Gerard Filitti, Senior Counsel for The Lawfare Project, lauded Vernikov’s action as “very significant,” telling the Post: “If other minorities were targeted with the bigotry that Jewish students and faculty face at CUNY, there would be a public outcry to demand accountability, consequences, and change. The Jewish community deserves no less.”

Former New York Democratic Assemblyman Dov Hikind, who heads the Americans Against Antisemitism watchdog, praised Vernikov during a May 31 segment of “The Dov Hikind Show” for doing “something real.” “How come everyone else is deaf and dumb, for God’s sake,” Hikind said. “Where are all the other elected officials? Where are all the other people who understand and know and speak against antisemitism but they do nothing, absolutely nothing?” Hikind added that “talk is cheap” and “action is what we need.”

CUNY Chancellor Matos Rodriguez issued a statement on May 30 saying that the university “does not support and to be clear cannot participate in BDS activities” under the state’s anti-BDS law and the resolution’s call to cease academic exchange programs with Israel “is contrary to a university’s core mission to introduce students to a world that can be vastly different from their own.”

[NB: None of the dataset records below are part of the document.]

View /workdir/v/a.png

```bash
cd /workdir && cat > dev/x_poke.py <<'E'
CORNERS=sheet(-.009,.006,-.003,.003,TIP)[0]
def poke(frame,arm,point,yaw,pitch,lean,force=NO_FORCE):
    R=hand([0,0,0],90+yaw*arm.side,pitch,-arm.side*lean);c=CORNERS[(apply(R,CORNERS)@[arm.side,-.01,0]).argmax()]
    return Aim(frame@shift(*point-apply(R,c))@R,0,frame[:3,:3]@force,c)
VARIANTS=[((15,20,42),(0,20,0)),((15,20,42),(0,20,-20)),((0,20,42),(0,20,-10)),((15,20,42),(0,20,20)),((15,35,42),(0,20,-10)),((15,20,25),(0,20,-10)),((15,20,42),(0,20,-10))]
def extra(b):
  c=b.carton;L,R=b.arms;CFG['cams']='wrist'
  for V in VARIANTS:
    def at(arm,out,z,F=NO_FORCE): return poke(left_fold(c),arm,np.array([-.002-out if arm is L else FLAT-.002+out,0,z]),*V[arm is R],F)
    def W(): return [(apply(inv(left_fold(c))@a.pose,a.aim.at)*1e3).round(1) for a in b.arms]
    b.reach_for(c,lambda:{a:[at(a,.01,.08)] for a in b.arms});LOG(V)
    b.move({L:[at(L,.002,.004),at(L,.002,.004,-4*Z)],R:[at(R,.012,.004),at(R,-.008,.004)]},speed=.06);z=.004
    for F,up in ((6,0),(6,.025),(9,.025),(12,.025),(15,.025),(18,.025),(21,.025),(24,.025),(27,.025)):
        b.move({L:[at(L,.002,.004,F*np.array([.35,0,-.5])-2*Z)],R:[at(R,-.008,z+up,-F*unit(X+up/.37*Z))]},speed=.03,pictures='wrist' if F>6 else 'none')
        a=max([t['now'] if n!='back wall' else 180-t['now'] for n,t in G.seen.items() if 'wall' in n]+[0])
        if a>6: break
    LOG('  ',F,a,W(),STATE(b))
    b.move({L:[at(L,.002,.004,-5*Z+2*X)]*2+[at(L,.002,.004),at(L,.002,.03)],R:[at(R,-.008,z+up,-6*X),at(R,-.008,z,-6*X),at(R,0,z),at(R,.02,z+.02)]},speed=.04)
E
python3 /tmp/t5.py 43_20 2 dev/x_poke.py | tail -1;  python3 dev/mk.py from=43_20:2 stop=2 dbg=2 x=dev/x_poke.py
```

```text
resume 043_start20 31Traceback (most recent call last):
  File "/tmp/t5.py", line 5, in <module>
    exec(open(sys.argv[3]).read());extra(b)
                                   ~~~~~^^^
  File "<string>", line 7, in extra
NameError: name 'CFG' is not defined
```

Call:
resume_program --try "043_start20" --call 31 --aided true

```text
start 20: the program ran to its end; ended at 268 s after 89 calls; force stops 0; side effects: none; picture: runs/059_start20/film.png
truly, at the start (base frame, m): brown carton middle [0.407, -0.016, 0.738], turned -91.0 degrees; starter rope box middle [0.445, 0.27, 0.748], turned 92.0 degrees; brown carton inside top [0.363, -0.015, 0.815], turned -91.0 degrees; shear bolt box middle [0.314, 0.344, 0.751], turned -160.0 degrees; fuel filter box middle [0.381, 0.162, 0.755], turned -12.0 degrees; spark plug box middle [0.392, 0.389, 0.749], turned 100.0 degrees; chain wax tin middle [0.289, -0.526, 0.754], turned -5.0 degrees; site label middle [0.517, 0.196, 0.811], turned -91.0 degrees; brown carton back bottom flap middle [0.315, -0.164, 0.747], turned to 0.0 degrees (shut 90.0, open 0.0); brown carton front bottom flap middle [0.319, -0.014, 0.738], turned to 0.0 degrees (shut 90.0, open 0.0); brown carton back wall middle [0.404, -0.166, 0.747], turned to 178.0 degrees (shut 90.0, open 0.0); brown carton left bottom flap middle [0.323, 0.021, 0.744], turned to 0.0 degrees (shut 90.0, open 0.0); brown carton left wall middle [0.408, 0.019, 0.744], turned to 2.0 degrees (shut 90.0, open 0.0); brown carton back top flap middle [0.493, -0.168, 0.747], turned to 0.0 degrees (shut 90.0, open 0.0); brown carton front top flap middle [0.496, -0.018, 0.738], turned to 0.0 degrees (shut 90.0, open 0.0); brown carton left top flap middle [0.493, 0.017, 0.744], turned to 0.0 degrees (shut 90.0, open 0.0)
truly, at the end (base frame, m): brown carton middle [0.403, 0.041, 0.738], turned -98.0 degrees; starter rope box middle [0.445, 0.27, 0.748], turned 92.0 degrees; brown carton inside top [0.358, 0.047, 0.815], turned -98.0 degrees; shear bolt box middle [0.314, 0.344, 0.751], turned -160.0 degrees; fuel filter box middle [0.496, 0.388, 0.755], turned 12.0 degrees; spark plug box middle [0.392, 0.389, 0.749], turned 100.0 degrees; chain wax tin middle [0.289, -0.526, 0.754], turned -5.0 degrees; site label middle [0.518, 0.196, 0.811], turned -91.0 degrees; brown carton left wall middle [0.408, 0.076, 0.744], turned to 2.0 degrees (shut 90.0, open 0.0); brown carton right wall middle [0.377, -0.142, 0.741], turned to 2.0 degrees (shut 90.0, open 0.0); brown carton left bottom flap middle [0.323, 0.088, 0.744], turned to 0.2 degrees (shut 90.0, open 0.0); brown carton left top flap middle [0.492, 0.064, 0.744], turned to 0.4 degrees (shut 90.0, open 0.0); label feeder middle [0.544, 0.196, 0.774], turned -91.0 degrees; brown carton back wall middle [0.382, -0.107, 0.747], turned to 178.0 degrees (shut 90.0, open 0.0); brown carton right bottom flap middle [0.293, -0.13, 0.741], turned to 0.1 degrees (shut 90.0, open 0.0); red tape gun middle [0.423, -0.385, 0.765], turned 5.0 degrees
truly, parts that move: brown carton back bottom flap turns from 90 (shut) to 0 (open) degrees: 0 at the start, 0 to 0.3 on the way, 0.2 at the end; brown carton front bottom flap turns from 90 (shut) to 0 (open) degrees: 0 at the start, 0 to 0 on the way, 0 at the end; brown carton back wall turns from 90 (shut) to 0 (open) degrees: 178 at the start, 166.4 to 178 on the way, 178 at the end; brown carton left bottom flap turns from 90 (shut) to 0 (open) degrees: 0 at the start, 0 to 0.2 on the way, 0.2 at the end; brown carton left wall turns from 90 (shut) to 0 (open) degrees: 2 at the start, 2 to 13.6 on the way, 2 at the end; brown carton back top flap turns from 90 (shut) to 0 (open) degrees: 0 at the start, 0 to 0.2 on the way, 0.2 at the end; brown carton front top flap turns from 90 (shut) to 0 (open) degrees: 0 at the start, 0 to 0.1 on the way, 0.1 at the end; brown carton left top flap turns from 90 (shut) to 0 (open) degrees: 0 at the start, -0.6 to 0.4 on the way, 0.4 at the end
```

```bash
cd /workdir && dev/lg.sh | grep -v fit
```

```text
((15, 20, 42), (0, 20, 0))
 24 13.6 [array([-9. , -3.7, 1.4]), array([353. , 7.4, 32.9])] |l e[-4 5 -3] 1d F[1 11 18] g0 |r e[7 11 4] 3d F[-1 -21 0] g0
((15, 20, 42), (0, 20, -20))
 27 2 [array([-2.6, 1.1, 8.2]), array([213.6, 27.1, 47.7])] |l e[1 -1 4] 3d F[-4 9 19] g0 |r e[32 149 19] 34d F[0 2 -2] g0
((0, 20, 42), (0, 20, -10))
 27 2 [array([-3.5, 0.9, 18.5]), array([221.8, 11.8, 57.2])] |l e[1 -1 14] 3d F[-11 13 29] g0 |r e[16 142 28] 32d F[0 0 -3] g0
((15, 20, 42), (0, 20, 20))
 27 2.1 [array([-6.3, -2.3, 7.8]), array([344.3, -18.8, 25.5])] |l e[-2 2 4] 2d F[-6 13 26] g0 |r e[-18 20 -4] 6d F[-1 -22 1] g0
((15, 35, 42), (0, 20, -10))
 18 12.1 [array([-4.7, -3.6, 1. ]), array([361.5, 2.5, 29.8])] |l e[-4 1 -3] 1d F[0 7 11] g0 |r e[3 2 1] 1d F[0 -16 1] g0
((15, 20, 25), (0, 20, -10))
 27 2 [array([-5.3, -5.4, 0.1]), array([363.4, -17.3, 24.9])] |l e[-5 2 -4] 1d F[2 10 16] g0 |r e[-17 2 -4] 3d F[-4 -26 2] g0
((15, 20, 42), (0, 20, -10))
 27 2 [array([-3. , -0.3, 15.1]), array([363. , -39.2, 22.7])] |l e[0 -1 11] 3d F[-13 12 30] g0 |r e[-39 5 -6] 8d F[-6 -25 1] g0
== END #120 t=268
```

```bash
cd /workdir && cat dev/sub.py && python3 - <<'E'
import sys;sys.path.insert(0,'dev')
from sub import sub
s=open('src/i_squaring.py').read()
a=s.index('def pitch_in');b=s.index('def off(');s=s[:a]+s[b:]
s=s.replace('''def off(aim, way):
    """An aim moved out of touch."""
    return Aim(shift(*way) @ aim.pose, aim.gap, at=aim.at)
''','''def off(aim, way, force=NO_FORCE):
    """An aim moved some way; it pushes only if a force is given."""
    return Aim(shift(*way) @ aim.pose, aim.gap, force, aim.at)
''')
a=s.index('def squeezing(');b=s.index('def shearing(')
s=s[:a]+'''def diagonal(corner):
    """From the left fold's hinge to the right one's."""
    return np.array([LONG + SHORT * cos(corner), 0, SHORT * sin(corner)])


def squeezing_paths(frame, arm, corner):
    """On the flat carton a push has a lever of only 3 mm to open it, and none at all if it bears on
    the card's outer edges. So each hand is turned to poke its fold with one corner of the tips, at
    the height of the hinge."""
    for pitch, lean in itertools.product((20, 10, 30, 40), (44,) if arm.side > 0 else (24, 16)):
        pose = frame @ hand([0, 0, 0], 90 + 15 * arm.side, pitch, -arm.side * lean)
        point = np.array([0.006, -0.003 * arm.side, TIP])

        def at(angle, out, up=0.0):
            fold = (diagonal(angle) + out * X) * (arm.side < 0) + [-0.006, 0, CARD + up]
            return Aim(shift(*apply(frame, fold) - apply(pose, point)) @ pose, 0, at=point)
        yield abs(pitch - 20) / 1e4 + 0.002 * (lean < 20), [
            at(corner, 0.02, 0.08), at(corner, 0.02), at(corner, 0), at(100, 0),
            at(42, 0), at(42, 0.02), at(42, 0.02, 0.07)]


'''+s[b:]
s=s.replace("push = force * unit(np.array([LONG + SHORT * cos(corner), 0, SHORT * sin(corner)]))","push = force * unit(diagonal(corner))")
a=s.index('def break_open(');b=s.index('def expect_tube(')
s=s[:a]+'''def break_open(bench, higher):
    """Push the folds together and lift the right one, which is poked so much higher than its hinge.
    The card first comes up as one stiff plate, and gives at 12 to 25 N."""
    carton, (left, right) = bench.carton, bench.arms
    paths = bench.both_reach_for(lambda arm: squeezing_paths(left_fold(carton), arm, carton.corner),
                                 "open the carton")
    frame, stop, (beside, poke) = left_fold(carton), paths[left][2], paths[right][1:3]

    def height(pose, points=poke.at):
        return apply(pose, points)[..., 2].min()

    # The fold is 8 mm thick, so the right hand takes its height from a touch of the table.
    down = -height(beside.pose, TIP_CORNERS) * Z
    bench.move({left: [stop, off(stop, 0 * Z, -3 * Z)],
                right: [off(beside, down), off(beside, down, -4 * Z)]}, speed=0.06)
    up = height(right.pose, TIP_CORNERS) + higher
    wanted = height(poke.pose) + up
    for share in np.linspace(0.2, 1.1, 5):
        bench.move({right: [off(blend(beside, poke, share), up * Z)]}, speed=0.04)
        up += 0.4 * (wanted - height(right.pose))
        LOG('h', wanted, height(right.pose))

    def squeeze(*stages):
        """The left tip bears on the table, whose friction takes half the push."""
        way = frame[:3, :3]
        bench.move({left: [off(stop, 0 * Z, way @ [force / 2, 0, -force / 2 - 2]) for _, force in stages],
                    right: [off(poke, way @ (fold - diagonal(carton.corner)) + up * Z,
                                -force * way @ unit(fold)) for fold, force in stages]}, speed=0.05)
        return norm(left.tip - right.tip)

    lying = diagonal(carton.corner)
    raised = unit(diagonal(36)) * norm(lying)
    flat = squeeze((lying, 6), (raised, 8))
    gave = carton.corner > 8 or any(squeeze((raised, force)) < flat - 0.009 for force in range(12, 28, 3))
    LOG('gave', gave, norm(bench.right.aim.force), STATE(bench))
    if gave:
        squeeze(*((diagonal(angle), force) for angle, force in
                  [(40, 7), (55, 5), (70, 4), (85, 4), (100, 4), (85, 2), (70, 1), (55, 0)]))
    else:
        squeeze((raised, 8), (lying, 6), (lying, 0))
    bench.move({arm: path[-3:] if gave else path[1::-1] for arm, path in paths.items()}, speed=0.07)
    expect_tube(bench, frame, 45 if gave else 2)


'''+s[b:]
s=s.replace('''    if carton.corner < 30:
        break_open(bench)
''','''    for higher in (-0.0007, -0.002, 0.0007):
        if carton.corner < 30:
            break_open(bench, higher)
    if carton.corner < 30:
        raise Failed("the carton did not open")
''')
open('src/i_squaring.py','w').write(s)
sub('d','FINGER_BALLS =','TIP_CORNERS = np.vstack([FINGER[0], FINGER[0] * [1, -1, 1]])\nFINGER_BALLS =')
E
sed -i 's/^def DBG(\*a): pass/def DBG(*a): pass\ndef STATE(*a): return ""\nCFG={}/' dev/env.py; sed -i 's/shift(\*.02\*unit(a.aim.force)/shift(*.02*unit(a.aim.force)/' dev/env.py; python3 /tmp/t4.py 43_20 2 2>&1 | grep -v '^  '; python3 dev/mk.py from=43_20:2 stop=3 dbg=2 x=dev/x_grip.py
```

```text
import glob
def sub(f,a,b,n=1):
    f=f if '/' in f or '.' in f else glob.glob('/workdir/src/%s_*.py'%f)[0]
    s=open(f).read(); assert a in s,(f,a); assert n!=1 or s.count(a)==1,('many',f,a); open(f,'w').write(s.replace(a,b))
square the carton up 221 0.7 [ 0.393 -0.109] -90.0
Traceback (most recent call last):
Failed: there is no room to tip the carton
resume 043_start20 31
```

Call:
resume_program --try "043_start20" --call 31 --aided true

Rodriguez’s statement also addressed the commencement speech given by Nerdeen Kiswani, who founded the organization “Within Our Lifetime” that holds rallies calling to “globalize the intifada,” according to The Jerusalem Post. “Student commencement speakers are selected by their fellow graduates to deliver remarks,” Rodriguez said. “They speak for themselves, not for the University, and the opinions they express are their own. We understand that opinions of a political nature can create tension when members of our community stand on conflicting sides of polarizing issues and causes that are undergirded by deeply held convictions. We believe the best way to counter the resulting discord is to expand upon the work we do across our campuses to encourage scholarship, dialogue, tolerance and civil engagement that fosters understanding and a way forward.”

CUNY Professor Jeffrey Lax argued in a May 29 Jerusalem Post op-ed that “CUNY administrators do not know what antisemitism is. At no level does CUNY policy even define antisemitism. How can a scourge be addressed when its nature, goals, and tactics are not understood?” He urged the university and the university’s professor’s union to adopt the International Holocaust Remembrance Alliance (IHRA) definition of antisemitism.